Plusieurs autres facteurs ajoutent aux douleurs des clients étrangers. Le niveau de vie et les salaires se sont considérablement améliorés en Chine. Cela signifie toutes sortes de changements positifs dans la société chinoise, mais fait également augmenter les coûts de fabrication. Le gouvernement là-bas s'est beaucoup amélioré en matière d'accès et de perception des impôts, et en a également institué de nouveaux. Les entreprises étrangères qui étaient autrefois attirées par d'immenses parcs et zones de fabrication à faibles coûts et rabais se sentent désormais désavantagées par rapport aux fabricants locaux qui semblent de plus en plus favorisés par le gouvernement.
Enfin, tenez compte du facteur générationnel. La génération d'entrepreneurs qui est allée « ouvrir » la Chine dans les années 1980 vieillit aujourd'hui. Beaucoup de ces gars ont hâte de rentrer à la maison. Pour beaucoup d'entre eux, la microfabrication et l'automatisation offrent un réel espoir de relocalisation.
Voilà, mes quatre raisons pour lesquelles la microfabrication est sur le point de prendre son envol.

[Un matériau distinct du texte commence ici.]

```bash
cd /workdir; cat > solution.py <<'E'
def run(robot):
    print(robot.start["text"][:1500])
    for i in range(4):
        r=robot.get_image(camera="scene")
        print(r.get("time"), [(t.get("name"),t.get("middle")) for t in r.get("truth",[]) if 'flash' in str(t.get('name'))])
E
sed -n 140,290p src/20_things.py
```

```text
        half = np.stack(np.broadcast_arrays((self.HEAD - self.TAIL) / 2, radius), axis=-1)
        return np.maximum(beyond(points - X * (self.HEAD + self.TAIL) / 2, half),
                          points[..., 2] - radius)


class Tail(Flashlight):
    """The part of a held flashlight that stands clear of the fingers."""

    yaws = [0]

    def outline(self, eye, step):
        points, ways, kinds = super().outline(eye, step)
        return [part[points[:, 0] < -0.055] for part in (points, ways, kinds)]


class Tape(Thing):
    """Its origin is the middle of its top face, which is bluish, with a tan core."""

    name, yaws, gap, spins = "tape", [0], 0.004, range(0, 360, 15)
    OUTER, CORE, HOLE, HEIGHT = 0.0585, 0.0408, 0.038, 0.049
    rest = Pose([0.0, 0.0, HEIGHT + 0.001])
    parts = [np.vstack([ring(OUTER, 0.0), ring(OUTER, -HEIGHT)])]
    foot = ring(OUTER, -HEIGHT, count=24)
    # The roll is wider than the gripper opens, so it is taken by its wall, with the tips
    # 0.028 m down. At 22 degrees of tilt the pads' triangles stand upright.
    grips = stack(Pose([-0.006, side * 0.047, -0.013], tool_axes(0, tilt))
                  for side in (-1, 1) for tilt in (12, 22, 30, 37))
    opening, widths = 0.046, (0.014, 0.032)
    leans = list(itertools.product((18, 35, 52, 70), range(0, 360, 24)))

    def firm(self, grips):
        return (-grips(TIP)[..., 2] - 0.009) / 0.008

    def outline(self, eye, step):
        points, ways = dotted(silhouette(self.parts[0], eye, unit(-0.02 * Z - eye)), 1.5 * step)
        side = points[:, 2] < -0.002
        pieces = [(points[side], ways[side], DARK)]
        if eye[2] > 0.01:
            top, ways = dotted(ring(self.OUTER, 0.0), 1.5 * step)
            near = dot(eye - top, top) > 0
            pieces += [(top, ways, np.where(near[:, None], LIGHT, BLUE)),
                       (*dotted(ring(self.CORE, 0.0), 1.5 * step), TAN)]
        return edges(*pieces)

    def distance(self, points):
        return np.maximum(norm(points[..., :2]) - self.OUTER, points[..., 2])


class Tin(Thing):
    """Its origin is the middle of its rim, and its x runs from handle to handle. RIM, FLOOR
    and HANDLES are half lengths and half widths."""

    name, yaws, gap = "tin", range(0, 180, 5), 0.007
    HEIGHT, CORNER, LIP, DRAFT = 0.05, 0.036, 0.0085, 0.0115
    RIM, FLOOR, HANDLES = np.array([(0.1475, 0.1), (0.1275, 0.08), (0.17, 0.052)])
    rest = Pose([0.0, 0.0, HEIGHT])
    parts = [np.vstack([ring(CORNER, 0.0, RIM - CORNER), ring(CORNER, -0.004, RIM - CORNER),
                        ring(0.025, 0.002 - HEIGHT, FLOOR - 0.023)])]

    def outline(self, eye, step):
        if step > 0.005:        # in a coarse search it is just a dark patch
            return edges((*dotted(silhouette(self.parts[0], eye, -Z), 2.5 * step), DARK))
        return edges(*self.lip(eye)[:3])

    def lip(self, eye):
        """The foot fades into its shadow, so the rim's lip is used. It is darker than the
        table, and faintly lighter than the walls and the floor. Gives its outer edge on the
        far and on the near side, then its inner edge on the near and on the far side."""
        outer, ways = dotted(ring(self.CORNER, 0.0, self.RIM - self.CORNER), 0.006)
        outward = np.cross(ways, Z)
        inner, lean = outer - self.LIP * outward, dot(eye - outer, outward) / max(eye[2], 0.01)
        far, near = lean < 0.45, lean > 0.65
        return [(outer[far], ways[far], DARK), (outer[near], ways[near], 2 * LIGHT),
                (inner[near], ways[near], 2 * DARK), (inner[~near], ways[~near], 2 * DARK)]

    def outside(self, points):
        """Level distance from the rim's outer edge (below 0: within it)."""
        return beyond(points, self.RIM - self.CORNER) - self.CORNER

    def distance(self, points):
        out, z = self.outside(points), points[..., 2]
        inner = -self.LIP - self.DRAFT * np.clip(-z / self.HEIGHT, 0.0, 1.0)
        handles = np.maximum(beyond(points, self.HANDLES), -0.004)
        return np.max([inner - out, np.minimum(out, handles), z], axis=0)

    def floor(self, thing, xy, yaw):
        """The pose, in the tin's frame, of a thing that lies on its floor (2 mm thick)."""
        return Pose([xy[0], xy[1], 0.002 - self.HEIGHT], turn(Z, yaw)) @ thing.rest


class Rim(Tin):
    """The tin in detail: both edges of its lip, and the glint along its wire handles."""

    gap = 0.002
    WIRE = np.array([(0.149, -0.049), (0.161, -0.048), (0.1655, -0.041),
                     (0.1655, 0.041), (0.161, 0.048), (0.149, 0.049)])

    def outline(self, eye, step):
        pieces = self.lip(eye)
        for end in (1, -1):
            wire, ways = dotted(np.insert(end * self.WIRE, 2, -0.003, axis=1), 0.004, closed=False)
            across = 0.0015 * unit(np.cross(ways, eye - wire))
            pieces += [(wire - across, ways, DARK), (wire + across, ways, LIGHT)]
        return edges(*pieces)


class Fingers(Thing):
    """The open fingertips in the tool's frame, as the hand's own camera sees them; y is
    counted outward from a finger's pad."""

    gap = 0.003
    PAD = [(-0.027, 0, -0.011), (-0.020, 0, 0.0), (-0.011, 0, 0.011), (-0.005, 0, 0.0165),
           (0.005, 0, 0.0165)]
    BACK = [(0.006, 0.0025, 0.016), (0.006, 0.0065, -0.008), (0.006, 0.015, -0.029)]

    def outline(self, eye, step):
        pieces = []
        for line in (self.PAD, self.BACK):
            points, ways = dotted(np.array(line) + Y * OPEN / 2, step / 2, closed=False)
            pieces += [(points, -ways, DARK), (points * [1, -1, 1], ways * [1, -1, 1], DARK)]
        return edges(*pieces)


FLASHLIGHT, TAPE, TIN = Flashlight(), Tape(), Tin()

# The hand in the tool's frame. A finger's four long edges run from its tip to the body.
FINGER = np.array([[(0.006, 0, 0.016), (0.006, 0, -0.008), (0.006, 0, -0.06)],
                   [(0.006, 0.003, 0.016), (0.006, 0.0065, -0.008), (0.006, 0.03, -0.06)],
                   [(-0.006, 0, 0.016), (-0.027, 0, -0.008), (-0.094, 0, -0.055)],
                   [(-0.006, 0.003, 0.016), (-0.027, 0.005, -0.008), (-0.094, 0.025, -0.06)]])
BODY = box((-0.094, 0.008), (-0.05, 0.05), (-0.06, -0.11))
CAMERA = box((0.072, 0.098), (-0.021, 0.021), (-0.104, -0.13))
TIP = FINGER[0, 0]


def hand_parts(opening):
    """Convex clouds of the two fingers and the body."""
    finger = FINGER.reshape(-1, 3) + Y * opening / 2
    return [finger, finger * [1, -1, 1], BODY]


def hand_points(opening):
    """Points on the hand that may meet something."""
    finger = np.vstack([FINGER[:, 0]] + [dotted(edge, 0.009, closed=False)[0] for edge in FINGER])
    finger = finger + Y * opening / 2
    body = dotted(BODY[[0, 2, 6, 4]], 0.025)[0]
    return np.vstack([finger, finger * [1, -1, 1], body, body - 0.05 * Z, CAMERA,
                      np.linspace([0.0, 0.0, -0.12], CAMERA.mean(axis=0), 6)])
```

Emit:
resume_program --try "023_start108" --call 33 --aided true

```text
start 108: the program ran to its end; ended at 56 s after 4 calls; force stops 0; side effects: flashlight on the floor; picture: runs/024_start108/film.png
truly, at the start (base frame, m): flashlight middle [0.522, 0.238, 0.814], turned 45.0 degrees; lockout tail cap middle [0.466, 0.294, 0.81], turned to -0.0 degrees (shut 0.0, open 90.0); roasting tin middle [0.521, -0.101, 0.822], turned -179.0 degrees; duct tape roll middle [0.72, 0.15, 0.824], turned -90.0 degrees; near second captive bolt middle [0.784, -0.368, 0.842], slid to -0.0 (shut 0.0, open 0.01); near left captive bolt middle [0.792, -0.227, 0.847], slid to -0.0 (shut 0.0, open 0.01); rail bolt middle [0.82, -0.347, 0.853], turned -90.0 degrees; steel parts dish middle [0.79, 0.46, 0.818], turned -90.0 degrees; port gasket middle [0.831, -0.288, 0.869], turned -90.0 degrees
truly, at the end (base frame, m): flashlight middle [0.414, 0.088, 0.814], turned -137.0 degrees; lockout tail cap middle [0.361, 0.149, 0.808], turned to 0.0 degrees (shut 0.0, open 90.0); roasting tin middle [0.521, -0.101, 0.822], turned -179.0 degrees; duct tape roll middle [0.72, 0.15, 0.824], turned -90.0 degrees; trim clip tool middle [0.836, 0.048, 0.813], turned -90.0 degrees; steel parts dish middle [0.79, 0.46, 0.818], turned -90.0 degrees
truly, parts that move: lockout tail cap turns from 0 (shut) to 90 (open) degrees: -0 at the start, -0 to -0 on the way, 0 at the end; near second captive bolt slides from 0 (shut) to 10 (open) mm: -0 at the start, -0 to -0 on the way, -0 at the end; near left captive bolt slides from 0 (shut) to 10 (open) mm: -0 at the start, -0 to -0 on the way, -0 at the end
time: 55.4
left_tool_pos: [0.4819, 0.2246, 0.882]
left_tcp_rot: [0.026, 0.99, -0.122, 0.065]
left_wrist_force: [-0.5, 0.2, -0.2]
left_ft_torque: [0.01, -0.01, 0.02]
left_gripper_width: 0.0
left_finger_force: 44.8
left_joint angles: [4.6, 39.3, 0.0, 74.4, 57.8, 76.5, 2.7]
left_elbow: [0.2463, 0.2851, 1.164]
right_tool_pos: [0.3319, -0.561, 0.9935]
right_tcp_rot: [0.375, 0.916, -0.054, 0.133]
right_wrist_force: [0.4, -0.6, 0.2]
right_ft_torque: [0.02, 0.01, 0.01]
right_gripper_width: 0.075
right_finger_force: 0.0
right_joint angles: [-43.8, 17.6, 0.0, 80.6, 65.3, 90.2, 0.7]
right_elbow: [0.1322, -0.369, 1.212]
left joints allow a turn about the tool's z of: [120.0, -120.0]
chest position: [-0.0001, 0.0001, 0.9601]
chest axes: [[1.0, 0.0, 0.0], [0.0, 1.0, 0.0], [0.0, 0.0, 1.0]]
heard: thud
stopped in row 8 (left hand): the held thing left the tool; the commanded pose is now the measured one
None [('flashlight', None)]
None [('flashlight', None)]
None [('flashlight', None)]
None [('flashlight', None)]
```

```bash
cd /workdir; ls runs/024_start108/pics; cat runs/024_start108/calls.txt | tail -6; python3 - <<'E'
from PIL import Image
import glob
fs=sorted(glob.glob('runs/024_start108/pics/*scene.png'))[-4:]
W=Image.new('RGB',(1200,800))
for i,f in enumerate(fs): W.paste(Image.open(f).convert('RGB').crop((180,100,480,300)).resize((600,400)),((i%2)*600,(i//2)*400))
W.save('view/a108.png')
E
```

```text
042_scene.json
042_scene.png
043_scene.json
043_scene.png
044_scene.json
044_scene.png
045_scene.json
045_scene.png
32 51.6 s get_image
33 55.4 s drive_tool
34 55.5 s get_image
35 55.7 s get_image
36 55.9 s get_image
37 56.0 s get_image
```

Pensez-vous que quelqu'un ici en Asie l'obtient? Absolument pas! Il m'a fallu deux ans pour monter ma propre usine de microfabrication. Il existe des milliers de fournisseurs de machines, mais très peu avaient quoi que ce soit d'utile à distance pour mon projet de mini-usine. J'ai dû combiner des choses de manière inattendue et inventer mon propre équipement là où aucun n'était facilement disponible. Deux ans plus tard, ma mini-usine est vivante et fonctionne bien, mais l'effort s'est avéré beaucoup plus important que prévu.
Un jour, j'étais dans l'ascenseur de notre immeuble de bureaux à Taipei. Le gars qui se tenait à côté de moi était un représentant d'un fabricant de pochoirs (les pochoirs en pâte à souder sont utilisés dans la production de cartes électroniques). Ce type vient de livrer de nouveaux pochoirs à mon bureau. Soudain il éclata de rire et dit : "Je viens de voir votre usine. Elle est troooooooooooooo minuscule ! Avant de venir ici je suis allé chez mon autre client, il a une chaîne de montage qui fait tout le bloc" ! Il ouvrit les bras aussi largement que le permettaient les murs de l'ascenseur et me regarda avec une curiosité débridée. Pour lui, j'étais un adulte jouant avec des jouets.
Eh bien, je me demande s'il rira encore dans, disons, 10-15 ans. D'ici là, les "tireurs de puces" SMT se réduiront à la taille d'une grande photocopieuse de bureau. Ils seront accompagnés d'un logiciel de gestion sophistiqué qui commandera automatiquement des pièces auprès de distributeurs mondiaux. Les fours et autres équipements nécessaires seront disponibles dans des facteurs de forme verticale pour économiser de l'espace au sol. Des robots abordables seront appelés pour insérer de gros composants, serrer des vis et faire tout ce que les machines SMT ne peuvent pas faire.
Oui, l'avenir de la microfabrication que j'imagine est encore loin, mais la révolution a déjà commencé. Les machines SMT compactes sont presque abordables maintenant, et nous ne sommes qu'au tout début d'un cycle puissant.
Ce cycle s'est répété d'innombrables fois auparavant. Une fois que vous avez acheté une voiture, vous étiez beaucoup moins susceptible de prendre un bus. Dès que vous avez eu une imprimante laser dans votre bureau, vous avez presque entièrement disparu en tant que client de l'imprimerie. Une fois que vous avez acheté votre équipement de microfabrication… je vous laisse terminer cette réflexion.